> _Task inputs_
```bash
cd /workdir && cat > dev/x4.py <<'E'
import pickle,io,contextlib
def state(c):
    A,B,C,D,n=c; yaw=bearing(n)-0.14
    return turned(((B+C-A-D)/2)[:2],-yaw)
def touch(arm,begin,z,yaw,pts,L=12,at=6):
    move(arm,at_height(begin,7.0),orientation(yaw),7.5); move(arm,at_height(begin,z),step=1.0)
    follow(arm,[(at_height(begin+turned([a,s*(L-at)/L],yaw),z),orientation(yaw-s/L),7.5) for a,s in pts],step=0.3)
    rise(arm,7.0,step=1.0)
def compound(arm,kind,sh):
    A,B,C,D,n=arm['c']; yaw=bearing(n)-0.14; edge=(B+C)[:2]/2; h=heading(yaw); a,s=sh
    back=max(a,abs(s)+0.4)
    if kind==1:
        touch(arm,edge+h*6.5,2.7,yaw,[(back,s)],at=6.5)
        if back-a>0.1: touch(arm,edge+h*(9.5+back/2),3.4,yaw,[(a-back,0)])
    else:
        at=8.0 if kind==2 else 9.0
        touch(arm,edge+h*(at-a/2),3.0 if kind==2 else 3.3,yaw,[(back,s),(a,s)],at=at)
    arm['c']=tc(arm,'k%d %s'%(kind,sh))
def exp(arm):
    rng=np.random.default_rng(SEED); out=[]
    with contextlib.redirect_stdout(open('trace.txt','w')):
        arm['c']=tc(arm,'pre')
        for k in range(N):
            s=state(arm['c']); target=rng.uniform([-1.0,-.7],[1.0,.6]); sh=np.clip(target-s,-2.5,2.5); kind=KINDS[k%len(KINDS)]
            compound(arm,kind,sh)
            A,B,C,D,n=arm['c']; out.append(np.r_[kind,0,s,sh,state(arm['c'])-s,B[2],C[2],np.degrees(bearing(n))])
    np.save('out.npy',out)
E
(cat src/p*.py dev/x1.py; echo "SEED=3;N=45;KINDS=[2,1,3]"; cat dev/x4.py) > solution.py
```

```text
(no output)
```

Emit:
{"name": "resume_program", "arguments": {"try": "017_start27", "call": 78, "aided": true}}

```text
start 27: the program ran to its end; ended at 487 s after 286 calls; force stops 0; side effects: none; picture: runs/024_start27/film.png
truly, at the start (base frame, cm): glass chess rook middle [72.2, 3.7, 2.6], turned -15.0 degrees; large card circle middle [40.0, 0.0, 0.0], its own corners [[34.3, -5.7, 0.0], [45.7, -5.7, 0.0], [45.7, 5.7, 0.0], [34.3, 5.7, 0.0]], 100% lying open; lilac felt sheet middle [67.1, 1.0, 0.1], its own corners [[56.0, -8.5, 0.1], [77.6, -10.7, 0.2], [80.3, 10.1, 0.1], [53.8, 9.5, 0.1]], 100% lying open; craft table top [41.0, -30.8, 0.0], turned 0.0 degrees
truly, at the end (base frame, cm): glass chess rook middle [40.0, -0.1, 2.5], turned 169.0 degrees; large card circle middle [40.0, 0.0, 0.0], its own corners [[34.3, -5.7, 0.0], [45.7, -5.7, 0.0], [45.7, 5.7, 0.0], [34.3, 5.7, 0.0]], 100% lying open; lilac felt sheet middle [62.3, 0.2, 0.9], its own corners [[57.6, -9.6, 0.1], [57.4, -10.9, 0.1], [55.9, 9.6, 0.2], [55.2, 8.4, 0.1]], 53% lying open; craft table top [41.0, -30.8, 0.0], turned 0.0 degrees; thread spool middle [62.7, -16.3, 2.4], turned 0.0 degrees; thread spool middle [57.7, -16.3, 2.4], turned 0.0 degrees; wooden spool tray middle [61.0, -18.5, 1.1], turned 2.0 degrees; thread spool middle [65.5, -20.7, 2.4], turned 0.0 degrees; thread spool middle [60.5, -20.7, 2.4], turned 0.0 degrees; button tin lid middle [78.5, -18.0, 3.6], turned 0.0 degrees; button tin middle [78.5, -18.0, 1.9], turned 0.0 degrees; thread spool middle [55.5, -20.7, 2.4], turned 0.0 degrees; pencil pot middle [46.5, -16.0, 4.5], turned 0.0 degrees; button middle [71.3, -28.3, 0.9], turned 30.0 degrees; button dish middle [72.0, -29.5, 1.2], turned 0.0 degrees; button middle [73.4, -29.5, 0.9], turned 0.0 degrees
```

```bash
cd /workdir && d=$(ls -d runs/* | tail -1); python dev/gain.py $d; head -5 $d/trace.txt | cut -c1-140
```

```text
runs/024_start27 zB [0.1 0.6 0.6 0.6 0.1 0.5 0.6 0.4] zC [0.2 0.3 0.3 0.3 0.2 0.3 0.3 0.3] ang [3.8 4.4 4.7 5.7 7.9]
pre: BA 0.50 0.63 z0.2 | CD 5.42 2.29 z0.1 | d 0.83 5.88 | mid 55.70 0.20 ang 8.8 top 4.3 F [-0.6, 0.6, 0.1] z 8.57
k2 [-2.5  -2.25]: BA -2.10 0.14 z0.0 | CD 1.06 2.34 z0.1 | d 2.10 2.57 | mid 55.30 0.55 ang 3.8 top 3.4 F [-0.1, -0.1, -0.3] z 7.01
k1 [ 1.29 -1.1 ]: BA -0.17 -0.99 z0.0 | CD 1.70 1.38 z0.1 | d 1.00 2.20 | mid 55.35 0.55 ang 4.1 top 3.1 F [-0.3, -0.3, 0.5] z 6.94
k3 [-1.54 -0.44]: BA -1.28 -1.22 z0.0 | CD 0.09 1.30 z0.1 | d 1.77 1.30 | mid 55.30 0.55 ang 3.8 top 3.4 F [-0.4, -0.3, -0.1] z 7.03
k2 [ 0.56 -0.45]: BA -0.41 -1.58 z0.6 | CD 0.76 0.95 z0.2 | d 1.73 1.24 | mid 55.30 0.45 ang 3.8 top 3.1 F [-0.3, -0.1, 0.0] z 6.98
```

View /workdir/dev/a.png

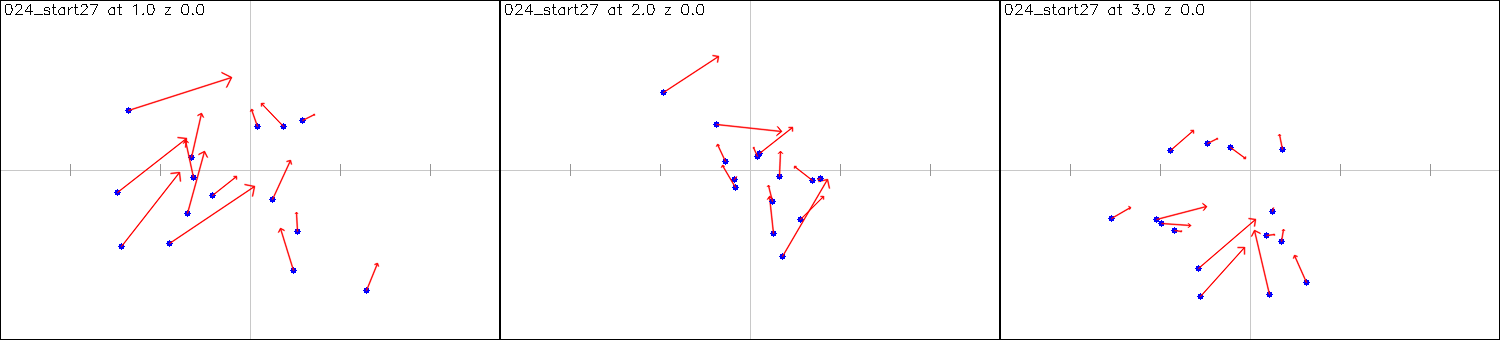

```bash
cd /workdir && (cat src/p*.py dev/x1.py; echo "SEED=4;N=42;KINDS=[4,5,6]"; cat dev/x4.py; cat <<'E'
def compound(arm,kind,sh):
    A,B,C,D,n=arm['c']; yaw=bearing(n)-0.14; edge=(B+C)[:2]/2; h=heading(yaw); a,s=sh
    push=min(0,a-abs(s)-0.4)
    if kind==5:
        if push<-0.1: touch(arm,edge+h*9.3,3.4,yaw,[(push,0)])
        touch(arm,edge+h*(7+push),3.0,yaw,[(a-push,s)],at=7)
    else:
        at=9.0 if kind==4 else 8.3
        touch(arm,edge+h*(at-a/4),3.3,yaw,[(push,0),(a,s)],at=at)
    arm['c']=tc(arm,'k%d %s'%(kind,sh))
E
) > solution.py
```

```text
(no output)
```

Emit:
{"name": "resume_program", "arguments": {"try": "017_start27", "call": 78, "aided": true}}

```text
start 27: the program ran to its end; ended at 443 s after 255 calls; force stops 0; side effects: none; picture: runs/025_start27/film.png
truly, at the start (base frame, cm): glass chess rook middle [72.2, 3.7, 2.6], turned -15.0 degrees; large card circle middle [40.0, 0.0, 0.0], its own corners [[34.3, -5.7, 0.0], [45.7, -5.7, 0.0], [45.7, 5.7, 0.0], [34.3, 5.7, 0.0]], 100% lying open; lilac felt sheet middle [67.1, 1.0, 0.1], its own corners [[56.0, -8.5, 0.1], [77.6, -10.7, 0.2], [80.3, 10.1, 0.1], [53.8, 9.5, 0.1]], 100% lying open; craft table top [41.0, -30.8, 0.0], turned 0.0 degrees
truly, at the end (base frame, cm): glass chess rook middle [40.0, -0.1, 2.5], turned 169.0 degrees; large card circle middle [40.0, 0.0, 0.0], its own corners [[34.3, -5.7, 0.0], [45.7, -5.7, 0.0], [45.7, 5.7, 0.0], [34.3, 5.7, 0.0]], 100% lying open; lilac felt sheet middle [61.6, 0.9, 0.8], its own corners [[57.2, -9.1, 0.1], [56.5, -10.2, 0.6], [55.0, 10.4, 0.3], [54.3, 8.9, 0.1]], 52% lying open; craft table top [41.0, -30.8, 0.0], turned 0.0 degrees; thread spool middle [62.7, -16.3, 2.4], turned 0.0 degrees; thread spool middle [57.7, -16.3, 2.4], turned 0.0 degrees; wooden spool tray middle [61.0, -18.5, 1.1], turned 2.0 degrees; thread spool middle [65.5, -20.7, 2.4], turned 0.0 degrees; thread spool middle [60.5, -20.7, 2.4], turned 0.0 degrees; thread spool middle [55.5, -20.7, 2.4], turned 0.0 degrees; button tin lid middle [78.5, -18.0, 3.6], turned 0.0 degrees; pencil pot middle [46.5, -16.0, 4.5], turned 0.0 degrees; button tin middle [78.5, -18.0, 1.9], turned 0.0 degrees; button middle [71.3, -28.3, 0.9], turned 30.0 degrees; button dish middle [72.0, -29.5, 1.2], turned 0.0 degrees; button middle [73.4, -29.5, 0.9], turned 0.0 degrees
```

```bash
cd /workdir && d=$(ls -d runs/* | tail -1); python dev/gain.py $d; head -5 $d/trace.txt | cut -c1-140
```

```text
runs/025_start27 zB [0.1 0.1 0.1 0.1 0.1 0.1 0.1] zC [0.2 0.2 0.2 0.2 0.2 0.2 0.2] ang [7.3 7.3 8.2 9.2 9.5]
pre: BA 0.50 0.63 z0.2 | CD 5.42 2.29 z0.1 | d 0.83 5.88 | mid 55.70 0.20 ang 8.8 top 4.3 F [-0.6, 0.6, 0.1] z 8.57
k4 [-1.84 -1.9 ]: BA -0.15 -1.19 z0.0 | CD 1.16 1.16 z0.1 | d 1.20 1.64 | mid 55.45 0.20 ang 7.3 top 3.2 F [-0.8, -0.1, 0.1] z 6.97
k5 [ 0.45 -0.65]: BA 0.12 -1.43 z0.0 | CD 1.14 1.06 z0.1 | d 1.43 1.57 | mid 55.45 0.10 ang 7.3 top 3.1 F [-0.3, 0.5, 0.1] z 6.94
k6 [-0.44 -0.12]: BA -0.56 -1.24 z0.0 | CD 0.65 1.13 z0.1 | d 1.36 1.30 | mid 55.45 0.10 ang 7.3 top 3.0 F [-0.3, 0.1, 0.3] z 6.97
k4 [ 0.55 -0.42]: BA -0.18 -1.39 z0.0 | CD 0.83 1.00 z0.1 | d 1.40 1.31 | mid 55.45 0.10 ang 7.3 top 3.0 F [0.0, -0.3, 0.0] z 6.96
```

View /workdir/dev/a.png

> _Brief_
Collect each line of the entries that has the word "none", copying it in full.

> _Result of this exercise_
start 27: the program ran to its end; ended at 487 s after 286 calls; force stops 0; side effects: none; picture: runs/024_start27/film.png
start 27: the program ran to its end; ended at 443 s after 255 calls; force stops 0; side effects: none; picture: runs/025_start27/film.png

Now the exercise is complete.